We hear a lot about how health care prices need to be more transparent, about how patients and doctors need to know more about price tags as they make medical decisions. And we hear a lot about how the state is gathering the information — but we aren't seeing a whole lot of it yet. Sounds like a job for....crowdsourcing!

What if there were a site that would gather in reports of prices from patients themselves, and share them to cast light on what's really going on in the health care system? Our friends over at ClearHealthCosts are doing just that. Sadly, they're doing it in New York for now. But they clearly have national ambitions — witness this nationwide project they just launched, gathering what's being charged for birth control pills. Please pitch in here — it might make paying for pills a bit less painful if you get to drop a dime on the pharmacy's pricing at the same time. And let's put Massachusetts on the map!

From the ClearHealthCosts blog:

So we got curious—what are women paying for those pills? Thus the Price of Birth Control Map was born.

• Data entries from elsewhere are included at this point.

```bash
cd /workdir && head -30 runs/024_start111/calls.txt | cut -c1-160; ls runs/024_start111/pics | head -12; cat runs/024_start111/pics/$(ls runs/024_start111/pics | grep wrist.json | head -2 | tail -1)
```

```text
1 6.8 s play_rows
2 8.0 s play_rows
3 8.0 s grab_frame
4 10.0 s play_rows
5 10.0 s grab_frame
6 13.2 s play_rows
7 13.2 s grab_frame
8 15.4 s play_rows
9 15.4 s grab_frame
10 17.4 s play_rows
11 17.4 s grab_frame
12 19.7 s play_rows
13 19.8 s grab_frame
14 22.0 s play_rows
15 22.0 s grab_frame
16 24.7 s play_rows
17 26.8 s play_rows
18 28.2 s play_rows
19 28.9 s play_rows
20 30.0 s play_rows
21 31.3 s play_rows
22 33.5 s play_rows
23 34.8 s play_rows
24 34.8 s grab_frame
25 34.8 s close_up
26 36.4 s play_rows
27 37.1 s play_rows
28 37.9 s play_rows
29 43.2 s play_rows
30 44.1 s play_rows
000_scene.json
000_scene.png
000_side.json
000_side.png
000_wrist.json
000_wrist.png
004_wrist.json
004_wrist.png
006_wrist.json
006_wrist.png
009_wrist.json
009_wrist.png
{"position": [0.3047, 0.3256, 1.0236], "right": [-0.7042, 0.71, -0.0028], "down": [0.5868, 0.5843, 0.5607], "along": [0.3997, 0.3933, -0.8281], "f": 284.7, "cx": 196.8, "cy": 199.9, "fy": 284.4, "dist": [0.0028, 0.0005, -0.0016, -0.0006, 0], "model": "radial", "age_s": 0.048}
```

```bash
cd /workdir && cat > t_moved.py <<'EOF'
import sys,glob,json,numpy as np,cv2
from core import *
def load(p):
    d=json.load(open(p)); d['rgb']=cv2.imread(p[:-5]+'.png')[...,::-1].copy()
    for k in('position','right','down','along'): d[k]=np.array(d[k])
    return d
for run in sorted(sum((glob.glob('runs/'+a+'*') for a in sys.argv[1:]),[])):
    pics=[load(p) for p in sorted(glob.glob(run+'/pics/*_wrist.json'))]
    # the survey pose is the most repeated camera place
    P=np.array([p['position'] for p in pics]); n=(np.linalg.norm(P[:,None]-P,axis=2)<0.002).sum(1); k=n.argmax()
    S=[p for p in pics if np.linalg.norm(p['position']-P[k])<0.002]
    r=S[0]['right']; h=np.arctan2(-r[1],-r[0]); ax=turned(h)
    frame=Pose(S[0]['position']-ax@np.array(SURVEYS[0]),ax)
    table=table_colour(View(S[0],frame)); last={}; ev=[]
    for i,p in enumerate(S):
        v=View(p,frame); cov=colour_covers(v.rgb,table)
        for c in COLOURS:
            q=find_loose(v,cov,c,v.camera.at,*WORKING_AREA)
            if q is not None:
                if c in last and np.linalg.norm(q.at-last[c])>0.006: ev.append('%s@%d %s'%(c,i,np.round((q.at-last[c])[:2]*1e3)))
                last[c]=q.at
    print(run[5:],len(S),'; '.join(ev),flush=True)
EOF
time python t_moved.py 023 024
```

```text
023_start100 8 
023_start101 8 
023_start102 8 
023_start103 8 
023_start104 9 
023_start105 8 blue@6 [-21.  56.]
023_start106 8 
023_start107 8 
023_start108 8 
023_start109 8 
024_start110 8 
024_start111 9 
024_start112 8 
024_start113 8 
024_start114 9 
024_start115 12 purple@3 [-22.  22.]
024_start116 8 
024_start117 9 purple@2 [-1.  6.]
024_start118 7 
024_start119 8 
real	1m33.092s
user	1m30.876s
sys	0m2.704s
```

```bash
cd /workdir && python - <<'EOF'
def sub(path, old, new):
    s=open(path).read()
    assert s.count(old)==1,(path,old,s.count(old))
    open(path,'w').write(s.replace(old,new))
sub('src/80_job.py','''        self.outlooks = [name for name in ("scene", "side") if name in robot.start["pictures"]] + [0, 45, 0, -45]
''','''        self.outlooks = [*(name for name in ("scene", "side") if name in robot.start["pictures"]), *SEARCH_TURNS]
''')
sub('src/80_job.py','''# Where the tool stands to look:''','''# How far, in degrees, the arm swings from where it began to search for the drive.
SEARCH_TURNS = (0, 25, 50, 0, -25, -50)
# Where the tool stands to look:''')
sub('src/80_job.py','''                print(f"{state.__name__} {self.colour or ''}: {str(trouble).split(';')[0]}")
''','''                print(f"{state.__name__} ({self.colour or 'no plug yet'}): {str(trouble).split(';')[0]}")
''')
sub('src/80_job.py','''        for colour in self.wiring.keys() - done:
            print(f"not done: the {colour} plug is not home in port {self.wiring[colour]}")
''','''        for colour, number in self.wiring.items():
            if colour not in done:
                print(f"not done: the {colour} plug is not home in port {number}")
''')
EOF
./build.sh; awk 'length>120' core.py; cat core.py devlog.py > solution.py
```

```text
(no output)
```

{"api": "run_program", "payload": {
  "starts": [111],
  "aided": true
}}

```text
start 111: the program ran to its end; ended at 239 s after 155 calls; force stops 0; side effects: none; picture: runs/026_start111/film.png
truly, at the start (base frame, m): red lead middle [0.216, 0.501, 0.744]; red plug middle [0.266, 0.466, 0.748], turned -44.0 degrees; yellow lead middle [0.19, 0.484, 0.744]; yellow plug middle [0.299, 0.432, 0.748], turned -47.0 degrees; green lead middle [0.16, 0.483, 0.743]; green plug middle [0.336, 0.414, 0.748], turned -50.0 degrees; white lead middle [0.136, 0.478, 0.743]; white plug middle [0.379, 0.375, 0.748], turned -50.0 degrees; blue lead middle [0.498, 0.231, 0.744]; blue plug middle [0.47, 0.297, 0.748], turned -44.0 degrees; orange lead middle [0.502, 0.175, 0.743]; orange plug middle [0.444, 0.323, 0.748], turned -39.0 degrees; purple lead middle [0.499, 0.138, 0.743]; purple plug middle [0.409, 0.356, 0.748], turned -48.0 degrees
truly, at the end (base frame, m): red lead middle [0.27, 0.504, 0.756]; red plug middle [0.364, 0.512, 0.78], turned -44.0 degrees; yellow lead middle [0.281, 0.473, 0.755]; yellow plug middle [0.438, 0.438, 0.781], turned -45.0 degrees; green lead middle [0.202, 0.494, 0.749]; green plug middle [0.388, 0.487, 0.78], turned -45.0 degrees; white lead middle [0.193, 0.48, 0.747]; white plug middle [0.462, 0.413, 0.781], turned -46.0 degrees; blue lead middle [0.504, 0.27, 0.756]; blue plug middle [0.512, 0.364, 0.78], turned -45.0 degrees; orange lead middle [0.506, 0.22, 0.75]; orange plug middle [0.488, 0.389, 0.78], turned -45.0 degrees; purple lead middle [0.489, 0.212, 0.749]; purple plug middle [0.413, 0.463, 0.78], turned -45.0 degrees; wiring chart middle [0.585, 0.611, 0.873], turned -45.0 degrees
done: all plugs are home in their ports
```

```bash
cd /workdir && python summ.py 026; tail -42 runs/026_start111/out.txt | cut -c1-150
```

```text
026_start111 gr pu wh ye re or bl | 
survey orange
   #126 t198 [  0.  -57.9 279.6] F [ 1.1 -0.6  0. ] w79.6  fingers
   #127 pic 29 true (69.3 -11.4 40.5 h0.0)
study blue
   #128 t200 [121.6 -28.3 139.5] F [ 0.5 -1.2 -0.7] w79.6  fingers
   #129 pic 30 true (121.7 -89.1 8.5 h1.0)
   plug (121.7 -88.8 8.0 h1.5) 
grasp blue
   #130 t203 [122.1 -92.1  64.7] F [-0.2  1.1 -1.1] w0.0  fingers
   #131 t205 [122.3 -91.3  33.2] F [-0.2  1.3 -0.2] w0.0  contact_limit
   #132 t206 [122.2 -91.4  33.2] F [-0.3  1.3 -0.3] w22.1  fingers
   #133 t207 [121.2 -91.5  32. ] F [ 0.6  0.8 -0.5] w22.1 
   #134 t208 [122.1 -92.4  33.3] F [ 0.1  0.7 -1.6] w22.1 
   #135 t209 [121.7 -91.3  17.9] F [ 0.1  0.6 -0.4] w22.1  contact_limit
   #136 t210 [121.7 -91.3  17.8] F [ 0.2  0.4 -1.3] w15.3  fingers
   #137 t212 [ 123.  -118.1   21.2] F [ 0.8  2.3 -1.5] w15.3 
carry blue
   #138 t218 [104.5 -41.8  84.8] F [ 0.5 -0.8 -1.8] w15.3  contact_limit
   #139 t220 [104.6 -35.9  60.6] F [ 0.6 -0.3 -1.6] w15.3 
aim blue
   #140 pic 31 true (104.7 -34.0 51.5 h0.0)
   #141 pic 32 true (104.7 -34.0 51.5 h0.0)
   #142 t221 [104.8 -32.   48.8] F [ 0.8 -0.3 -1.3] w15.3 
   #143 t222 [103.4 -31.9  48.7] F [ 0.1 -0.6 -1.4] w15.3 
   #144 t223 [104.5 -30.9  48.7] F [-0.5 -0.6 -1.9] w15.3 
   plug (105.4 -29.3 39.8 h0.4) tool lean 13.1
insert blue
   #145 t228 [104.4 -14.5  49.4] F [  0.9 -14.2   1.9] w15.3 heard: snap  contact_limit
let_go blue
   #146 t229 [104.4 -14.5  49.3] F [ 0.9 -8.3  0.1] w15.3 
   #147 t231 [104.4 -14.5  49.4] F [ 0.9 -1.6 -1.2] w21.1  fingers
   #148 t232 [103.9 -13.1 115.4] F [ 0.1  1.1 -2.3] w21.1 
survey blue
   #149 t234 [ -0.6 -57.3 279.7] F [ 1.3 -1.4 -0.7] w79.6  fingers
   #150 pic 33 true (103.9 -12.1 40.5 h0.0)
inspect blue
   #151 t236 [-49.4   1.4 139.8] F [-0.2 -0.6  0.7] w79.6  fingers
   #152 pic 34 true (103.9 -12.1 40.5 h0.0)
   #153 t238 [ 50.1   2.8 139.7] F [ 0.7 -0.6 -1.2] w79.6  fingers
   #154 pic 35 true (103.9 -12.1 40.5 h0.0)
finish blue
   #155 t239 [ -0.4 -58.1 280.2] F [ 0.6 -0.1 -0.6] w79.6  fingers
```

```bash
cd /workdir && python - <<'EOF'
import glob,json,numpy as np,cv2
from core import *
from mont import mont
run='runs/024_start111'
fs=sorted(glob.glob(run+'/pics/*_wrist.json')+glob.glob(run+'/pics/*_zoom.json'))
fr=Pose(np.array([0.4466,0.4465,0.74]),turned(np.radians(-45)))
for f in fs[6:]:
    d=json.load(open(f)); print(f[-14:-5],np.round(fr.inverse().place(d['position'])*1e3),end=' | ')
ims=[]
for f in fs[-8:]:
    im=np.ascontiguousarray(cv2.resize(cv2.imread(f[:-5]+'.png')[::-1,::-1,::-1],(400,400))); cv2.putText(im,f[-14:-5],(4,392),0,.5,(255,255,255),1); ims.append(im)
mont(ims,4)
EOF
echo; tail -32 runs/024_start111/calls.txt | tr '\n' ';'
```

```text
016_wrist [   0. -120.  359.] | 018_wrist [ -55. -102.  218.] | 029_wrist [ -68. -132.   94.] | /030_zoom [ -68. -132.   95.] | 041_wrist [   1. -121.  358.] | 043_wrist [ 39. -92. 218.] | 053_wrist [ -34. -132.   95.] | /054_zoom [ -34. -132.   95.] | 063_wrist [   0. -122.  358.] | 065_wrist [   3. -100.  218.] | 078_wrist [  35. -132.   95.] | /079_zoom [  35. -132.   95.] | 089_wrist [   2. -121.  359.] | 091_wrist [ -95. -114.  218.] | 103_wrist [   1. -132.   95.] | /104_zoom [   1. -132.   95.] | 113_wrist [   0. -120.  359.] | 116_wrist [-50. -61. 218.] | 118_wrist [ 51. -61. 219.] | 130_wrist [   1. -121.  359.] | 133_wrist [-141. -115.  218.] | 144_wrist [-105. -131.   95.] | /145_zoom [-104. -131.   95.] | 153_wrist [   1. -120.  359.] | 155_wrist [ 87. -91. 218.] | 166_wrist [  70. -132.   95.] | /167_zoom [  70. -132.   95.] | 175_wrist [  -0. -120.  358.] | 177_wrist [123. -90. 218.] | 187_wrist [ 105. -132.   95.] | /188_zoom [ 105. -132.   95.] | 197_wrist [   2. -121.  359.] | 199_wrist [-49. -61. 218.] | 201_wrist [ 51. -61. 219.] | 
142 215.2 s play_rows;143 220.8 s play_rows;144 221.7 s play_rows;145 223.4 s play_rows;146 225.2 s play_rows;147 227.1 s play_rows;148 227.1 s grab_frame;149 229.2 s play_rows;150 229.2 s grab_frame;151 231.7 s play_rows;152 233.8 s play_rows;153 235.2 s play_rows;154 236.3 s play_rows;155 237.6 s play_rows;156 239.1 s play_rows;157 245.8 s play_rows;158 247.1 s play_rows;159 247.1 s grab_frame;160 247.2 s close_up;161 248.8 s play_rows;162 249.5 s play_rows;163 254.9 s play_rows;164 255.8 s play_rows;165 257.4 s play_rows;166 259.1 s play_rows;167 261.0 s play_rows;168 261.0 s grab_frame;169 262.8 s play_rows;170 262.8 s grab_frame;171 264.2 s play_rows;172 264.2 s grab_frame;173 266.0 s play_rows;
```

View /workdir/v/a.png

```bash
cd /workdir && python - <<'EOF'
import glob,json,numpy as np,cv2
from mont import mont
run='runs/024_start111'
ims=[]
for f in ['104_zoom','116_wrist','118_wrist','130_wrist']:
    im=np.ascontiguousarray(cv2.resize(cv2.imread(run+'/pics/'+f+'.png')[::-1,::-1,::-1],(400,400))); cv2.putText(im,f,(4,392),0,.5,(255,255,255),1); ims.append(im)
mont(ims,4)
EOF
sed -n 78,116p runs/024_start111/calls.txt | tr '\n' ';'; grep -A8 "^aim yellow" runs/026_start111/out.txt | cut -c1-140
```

There’s a lot of interest in this topic these days. On Aug. 1, the Department of Health and Human Services approved a recommendation from the Institute of Medicine, an arm of the National Academy of Sciences, saying all insurers should cover contraceptives for women free, as one of several preventive services under the new health care law. That recommendation is to become standard practice–but not until 2013. It will not affect uninsured women.

We dug around, and identified some of the top-selling oral contraceptives. Then we looked at the out-of-pocket cost for a one-month supply. The results—which are still admittedly anecdotal—surprised us. The price of your pill might just depend on the block on which you choose to buy it.

Here are some of the takeaways: Newer drugs like Yaz and its generics are expensive. But independent pharmacies tended to charge less than the chain pharmacies in the same neighborhood for brand name contraceptives—a $5 or $10 savings. The price of Ortho Tri-Cyclen Lo also varied, as did the cost of more established Ortho generics.and please stay tuned for more about clearhealthcosts, a highly intriguing start-up...

This program aired on August 3, 2011. The audio for this program is not available.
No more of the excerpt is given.